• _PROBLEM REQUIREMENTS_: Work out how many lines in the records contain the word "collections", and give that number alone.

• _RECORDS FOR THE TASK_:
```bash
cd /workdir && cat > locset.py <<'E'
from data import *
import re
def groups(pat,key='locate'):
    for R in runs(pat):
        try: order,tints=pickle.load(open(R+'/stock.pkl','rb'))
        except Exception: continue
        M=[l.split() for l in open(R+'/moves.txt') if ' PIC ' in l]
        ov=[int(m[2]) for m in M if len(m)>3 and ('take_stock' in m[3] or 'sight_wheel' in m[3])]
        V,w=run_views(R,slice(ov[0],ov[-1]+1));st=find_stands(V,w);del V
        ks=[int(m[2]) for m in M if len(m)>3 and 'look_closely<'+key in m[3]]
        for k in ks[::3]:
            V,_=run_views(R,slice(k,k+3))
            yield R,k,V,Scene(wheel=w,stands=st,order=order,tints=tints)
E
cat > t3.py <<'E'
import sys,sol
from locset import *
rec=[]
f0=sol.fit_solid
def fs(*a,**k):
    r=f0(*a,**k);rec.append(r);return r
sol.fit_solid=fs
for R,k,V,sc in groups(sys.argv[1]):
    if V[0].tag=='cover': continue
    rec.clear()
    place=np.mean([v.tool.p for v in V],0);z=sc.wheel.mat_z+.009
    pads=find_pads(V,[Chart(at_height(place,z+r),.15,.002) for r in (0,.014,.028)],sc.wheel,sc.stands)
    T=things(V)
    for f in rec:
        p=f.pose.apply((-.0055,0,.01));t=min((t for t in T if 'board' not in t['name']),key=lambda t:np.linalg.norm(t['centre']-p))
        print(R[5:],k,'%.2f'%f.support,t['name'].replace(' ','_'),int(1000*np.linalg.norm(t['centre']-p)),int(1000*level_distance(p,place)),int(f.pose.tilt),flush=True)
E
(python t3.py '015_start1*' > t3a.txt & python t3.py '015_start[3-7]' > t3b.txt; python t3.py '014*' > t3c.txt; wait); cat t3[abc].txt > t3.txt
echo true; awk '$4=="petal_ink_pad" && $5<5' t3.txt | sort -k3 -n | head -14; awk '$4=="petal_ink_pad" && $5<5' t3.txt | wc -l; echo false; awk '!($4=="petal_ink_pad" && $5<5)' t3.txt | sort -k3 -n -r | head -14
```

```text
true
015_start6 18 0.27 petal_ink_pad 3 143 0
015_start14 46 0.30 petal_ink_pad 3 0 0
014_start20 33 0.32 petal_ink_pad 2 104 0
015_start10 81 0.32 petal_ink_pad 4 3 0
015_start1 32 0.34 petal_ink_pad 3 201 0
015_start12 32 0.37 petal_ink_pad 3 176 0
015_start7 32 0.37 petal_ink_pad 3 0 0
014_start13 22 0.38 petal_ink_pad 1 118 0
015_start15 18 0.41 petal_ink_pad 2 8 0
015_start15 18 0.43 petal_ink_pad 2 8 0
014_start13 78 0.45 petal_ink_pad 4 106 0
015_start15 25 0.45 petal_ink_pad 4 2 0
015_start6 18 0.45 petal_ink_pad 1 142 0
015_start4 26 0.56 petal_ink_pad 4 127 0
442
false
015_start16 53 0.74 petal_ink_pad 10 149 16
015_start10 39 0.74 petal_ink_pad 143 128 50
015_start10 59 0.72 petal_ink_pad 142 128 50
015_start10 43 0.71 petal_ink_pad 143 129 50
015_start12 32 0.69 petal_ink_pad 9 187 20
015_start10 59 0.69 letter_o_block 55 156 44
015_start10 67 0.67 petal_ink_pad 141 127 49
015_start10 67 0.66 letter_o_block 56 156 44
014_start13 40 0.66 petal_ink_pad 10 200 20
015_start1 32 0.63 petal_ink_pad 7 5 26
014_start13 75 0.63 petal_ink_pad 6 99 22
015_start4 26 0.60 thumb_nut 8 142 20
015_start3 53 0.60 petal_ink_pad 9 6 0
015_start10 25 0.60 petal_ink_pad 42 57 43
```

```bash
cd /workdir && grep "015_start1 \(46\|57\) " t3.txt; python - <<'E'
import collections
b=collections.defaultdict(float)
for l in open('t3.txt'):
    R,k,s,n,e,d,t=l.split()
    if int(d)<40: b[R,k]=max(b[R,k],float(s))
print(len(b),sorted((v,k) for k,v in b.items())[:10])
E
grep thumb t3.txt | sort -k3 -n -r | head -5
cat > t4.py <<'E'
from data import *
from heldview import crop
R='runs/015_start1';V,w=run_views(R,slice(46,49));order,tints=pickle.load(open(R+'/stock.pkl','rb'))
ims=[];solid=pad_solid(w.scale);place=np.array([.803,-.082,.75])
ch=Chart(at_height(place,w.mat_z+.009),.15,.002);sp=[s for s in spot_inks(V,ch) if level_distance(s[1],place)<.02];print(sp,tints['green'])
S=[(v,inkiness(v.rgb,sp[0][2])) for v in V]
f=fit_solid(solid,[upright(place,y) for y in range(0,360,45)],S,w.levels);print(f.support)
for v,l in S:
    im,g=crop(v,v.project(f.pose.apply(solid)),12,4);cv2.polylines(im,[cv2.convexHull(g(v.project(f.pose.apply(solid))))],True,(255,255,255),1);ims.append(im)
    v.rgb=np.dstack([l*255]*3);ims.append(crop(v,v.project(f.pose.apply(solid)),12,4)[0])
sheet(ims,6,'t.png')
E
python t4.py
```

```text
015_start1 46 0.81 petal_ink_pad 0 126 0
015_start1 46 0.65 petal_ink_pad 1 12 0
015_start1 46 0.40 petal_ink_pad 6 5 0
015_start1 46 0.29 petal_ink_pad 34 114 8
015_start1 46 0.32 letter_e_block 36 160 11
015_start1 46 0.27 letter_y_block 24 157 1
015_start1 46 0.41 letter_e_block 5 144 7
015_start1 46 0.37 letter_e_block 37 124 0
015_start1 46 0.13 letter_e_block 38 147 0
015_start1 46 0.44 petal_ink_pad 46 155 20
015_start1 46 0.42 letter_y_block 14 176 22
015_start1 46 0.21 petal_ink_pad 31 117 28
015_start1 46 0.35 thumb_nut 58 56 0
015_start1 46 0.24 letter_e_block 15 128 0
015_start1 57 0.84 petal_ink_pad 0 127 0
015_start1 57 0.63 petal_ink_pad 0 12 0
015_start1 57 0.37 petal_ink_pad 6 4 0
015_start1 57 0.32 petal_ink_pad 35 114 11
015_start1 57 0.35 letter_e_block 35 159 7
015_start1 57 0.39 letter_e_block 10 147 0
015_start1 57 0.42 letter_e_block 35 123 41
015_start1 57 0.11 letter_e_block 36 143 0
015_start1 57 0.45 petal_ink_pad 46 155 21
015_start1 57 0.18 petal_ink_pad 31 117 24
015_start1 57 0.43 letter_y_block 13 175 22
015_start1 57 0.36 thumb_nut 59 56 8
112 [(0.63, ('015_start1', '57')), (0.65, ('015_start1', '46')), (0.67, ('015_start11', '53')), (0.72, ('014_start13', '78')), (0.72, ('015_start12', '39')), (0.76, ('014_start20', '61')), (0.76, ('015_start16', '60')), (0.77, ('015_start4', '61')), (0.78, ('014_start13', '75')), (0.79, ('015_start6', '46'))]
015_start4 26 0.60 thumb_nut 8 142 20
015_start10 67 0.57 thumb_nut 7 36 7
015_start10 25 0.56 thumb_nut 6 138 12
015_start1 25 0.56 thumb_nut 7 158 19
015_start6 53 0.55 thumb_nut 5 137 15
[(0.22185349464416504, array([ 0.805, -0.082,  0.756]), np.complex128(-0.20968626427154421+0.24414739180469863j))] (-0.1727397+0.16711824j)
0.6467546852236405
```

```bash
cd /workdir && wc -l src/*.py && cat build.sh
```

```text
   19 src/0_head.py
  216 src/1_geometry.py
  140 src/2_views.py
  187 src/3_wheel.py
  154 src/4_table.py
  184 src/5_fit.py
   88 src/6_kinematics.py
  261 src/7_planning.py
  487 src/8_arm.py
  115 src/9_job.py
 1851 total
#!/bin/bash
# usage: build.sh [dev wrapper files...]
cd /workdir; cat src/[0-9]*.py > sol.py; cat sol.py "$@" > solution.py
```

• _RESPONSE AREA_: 2